EFFECT: improvement of cutoff valve operating reliability.

1 dwg

Description

The invention relates to pipe fittings and is intended to automatically shut off the hydraulic systems of the working equipment.

A device is known [RU 2196927 C1, cl. F16K 17/24, 2003], comprising a housing in which three adjacent chambers are made. The first chamber through the inlet and outlet openings is in communication with the pressure pipe. A differential pressure regulator is installed in the input cavity of this chamber. A seat is installed at the interface between the outlet cavity and the outlet, with which the plunger interacts with the valve at the moment of operation. A plunger connected to the valve body by means of a return spring and a backstop limiter is located in the cavity of the second chamber, which is connected through the inlet and the pipeline of the pulse line to the main pressure pipe in the area between the pump and the valve body. The third chamber is divided into two parts by a piston with a sealing surface and a rod. A drainage channel is made in the upper part of this chamber, connecting it with the cavity of the second chamber, and an opening in which the piston rod is located, which fixes the plunger. The lower part of this chamber through the inlet and the pipe forming the feedback is connected to the controlled area of the main pressure pipe. In this part of the chamber there is a spring that exerts pressure on the piston, which can be changed with the help of an adjusting bolt. A lock is located in the body of the adjusting bolt, which limits the piston stroke.

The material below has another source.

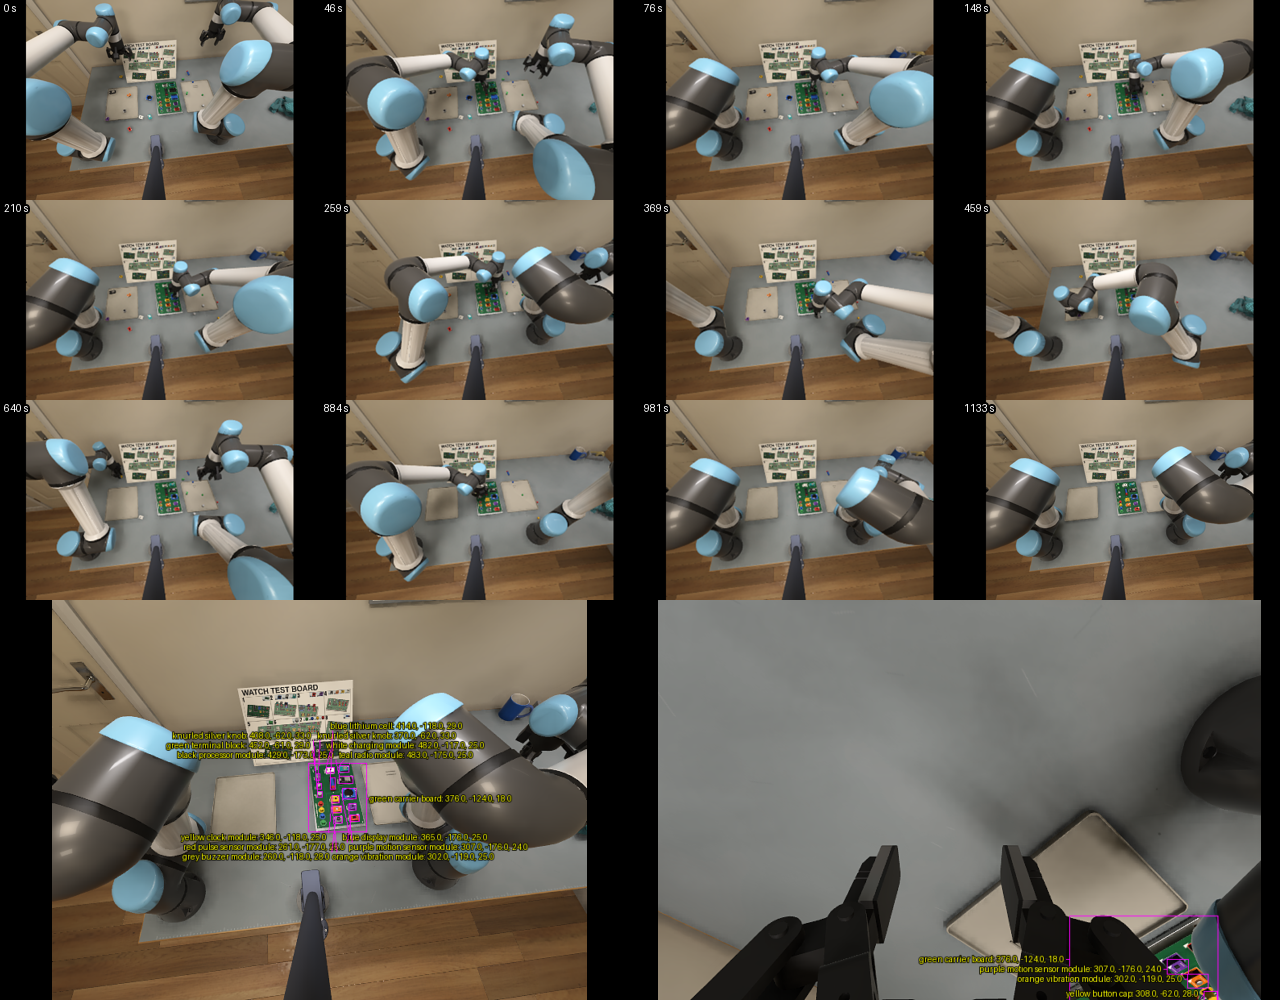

The disadvantages of this solution.

1. The creation of high hydraulic resistance by a differential pressure regulator.

2. The tightness control of hydraulic lines by comparing the pressure values in the areas before and after the installation site of the device. When the pipeline is destroyed, a low-pressure wave propagates from the controlled zone to the area located to the installation site of the device at high speed. A similar phenomenon will occur with a sharp decrease in the load on the output link of the hydraulic actuator or with the coincidence of the direction of fluid flow with the vector of the applied load. The combination of these factors, as well as the inertia of the elements can lead to false positives of the device with changing pressure and flow.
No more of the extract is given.